Kemal Kılıçdaroğlu CHP Genel Başkanı oldu ama, ne yazık ki
iktidar olamadı.
Bir başka deyişle...
Davul Kemal Bey'in boynunda...
Tokmak Önder Sav'ın elinde...
Hal böyle olunca, Kılıçdaroğlu bir o yana bir bu yana savrulup
duruyor.
Soruyorlar:
-Gürsel Tekin ne olacak?
Kılıçdaroğlu burada sazı eline alıyor, herkese ayrı telden
çalıyor:
-Aklan da gel...
-O bizim her şeyimiz...
-O PM üyesi olarak hizmet edecek.
Önce şu "aklan da gel"e bakalım.
Ne yapmış Gürsel Tekin?
Kadıköy Belediye Başkan Yardımcısı olduğu dönemde,
gariban bir vatandaşa ruhsat vermiş.
Vermemeliymiş!
Vermiş ve 2,5 yıl hapis cezasına
çarptırılmış...
Ne zaman?
Daha il başkanı değilken...
Daha Kemal Kılıçdaroğlu'nun esamesi
okunmazken...
Ve seçim vakti...
Kılıçdaroğlu-Tekin ikilisi İstanbul'u
sallıyor...
Türkiye bu ikiliyi konuşuyor.
Sonuç?
Hüsran değil!
Hüsran olsaydı eğer, Kılıçdaroğlu'nun bugün Baykal'ın
koltuğuna oturması mümkün değildi zaten.
Her neyse!
Kemal Bey, Posta yazarı Candaş Tolga Işık'a Gürsel Tekin için
"Aklan da gel" diyor ya... Adama sormazlar mı,
"Ah be Kemal Bey, beraber İstanbul'da yol aldığın, birlikte
açılımlar yaptığın Gürsel Tekin'in aklanması şimdi mi aklına
geldi?"
Yoksa...
Biri mi bu lafı kulağına fısıldadı?
Önder'iniz mi yaptı bu işi yoksa?
Hangisi Kemal Bey?
Ne yazık ki, Kemal Kılıçdaroğlu şu anda kendi hür
iradesiyle adım bile atamıyor.

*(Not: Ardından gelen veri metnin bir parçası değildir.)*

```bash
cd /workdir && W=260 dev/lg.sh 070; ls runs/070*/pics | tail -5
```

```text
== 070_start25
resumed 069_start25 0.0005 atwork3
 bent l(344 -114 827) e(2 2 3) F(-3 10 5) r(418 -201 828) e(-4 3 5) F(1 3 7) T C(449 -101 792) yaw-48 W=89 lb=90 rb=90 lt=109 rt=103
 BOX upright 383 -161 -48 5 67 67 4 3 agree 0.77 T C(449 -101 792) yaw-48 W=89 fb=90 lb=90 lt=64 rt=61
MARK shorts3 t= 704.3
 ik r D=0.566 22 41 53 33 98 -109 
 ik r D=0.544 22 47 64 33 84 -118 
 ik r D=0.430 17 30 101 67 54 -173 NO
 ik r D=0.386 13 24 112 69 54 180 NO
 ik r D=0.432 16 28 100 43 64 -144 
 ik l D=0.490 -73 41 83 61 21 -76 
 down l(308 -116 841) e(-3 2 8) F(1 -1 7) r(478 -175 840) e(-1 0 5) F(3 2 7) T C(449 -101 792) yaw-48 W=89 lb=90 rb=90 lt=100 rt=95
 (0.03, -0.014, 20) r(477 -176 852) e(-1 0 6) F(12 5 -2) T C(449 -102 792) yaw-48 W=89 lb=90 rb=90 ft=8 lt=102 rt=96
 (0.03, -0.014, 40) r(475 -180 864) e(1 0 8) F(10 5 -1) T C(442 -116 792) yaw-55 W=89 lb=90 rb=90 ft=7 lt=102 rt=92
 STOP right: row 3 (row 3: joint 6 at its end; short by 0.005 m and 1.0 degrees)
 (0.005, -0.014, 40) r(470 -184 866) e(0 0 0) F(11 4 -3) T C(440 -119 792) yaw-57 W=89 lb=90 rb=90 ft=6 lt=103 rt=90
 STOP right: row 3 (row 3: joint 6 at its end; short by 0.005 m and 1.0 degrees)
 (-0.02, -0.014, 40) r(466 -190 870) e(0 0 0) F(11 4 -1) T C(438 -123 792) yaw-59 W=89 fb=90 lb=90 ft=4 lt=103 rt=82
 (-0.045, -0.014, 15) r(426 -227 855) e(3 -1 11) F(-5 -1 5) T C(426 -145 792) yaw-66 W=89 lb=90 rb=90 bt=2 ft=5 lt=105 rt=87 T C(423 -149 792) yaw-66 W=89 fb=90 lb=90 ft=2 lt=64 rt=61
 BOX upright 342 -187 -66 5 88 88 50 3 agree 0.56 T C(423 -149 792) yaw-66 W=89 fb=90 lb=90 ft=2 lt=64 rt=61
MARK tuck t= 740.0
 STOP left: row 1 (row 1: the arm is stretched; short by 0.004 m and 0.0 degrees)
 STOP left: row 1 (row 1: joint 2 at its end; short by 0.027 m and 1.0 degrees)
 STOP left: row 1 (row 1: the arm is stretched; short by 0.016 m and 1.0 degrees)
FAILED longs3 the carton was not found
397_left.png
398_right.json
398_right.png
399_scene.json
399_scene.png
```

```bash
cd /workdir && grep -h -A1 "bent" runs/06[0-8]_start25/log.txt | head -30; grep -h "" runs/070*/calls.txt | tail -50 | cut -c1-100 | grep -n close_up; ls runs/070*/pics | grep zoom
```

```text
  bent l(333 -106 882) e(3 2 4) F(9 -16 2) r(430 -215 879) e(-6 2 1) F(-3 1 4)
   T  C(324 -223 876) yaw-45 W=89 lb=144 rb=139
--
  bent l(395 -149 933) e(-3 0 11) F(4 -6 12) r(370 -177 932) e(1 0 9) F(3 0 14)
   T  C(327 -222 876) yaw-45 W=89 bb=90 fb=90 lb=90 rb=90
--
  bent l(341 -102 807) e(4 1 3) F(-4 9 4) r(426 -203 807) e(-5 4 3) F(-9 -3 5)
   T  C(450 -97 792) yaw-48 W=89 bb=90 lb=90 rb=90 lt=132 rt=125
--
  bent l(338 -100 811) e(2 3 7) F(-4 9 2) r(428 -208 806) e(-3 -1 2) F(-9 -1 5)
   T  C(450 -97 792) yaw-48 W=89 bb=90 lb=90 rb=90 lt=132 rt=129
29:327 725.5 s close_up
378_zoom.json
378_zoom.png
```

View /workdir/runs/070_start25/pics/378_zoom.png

Parti içinde resmen
kuşatılmış durumda. Önder Sav ne diyorsa o oluyor. Kemal
Kılıçdaroğlu ise, eli mahkum olduğu için her denilene
"he" demek zorunda kalıyor.
Şimdi diyorlar ki:
-Gürsel Tekin İstanbul'a dönüyor.
Dönemez, dönemeyecek!
Orayı da Gürsel'e yedirmezler!
Neden?
Kılıçdaroğlu Çorum yolunda bunun da işaretini verdi çünkü.
Gürsel Tekin'e Ankara'dayken "İstanbul'a git"
diyen Kemal Bey, Çorum'da kulağına bir şeyler fısıldanınca,
"Arkadaşımız PM üyesi olarak hizmetlerine devam
edecek" dedi.
Özeti çok net:
Gürsel Tekin harcanmıştır!
Kemal Kılıçdaroğlu ise kuşatılmıştır.